Healthy Personal Lifestyle Choices
Physical and mental health obviously play an important role in our overall well-being and outlook on life. Maintaining a healthy diet and an active lifestyle are integral to keeping our bodies and minds fit. Here are just a few things you can do to ensure a healthy and sustainable lifestyle:
- Take your kids shopping with you and teach them the value of buying organic and locally-grown produce and other items (Take them to your local farmer’s markets and community co-op markets)
- Avoid driving to places in your neighborhood when you can walk or ride a bike instead
- Teach them to avoid unhealthy foods, including fast food and highly-refined processed food and explain to them why they are undesirable (and reward them when they make healthy choices!)
- Go hiking and camping and show them the beauty of the outdoors (and teach them to leave trails and campsites better than when you arrived)
- Plant a garden with your children to give them a tangible example of how much fun growing your own food and eating healthy can be!
Understanding Sustainable Energy & Conserving Natural Resources
In addition to our children’s own health, we want our children to maintain a healthy relationship with the world around them – within their communities, and within their relationship with their physical environment as a whole. The ideas and actions of a sustainable lifestyle is integral to these relationships. It’s important for even the youngest children to have an understanding of sustainable energy sources and the knowledge to conserve our limited natural resources. While your conversations and examples could encompass a wide spectrum of topics, there are many simple ideas that children can easily grasp and put into action.
- Recycling is a simple and obvious practice that children can easily understand. Teach them how to recycle household items like plastic bottles, aluminum cans, paper, etc. You can even let them manage the responsibility in your household and reward with them with the earnings from recycling cans and bottles at local recycle centers.
- Participate in local food drives and donations and involve your kids in your actions. You can make it fun for you kids by running a household scavenger hunt in which you reward you children for finding household items to donate, such as clothes, toys, books, old appliances, and canned goods.
- Make it be known that that that there is nothing wrong in purchasing second-hand items from thrift stores, yard sales, or via classified ads or even online via places like eBay or Craigslist.

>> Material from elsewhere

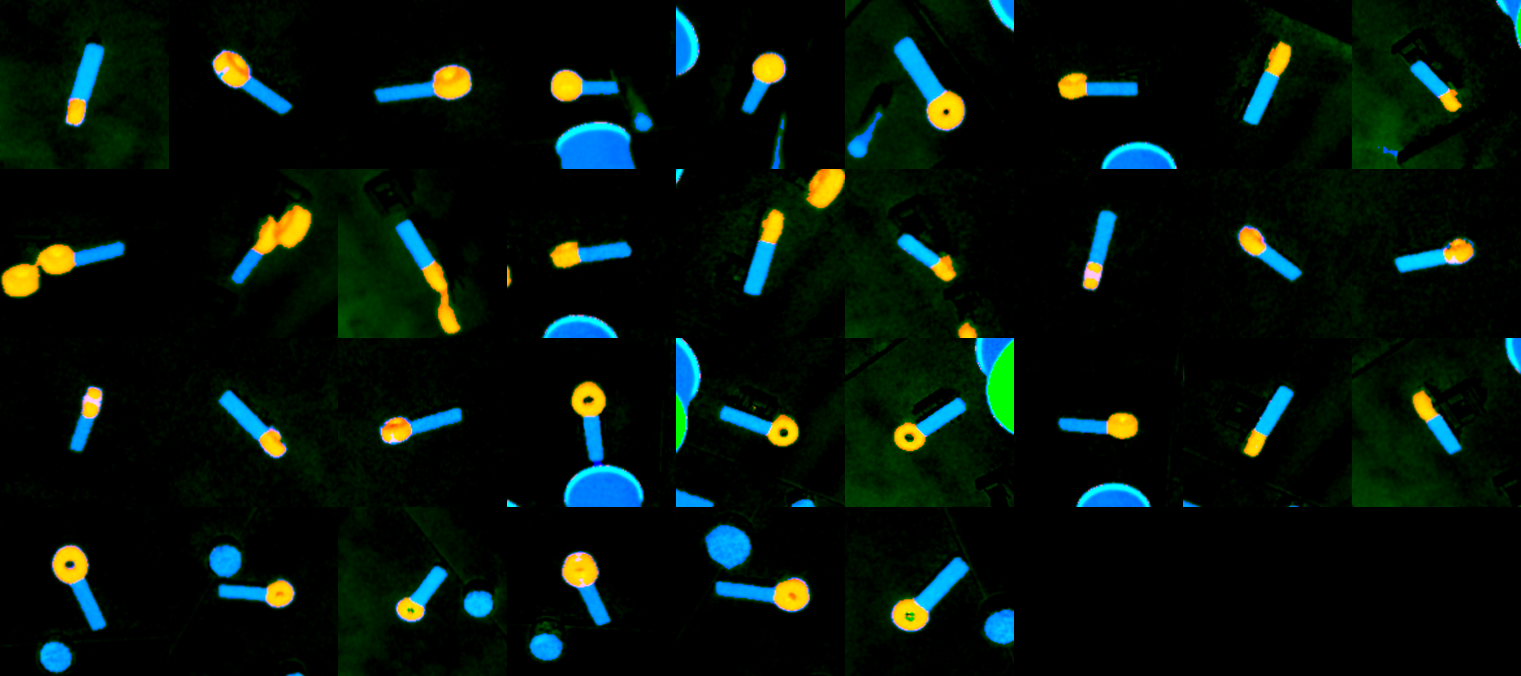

You will want to oversee their purchases, especially when it comes buy items online, but let them actively find ways to stretch their allowance or part-time wages by purchasing things used, such as clothes, books, furniture, and even bikes and cars.
- Teach your children the importance of water and energy conservation and reward them for turning off lights and fans when they leave the room, or by limiting their personal water usage by taking condensed showers, turning facets off in the midst of washing hands or brushing teeth, and only washing dishes or doing laundry with a full load.
- Encourage your teens and older children to walk or ride bikes to school or friends homes and other places they hang out, instead of driving or requesting a ride. You can even reward them with extra allowance with the money saved on gasoline and car upkeep. Public transportation can also be a great alternative depending on the area and your comfort level.
Personal Finances – A Thrifty Lifestyle Is A Sustainable Lifestyle
Our economic stability is also a key aspect in maintaining a healthy outlook and plays an integral part in a sustainable lifestyle. (And vice versa!) Teaching your children to be thrifty with their earnings, whether via allowance or wages from a part-time job, works in tandem with teaching them to live a sustainable lifestyle. Stress the importance of saving and staying away from debt. I recently read an article in the Huffington Post which gave some great examples to impart on your kids how to live a thrifty lifestyle and make smart personal finance choices that I would like to share here:
- Spend less than you make and invest the difference
- Don’t acquire material things to impress your friends
- Live simply and surround yourself with positive people (not stuff!)
- Be prepared for emergencies — financially and physically
- Get to know the whisper of your spirit, and pay it more attention than the trumpeting of your ego
The last example is also my favorite. In a lot of ways, this statement is linked completely to defining healthy and sustainable lifestyle choices and reiterates everything I’ve said above. Personal accountability and responsibility is the name of the game. Ego-driven choices are responsible for much of the negativity, fear, and unease in the world today. Instead, lead a life driven by love, positivity, and hope and impart those ideals on your children today. The world you leave behind for the next generations will benefit because of it.
So, have you given any thought to how to teach your children about sustainable living? What kinds of things have you tried?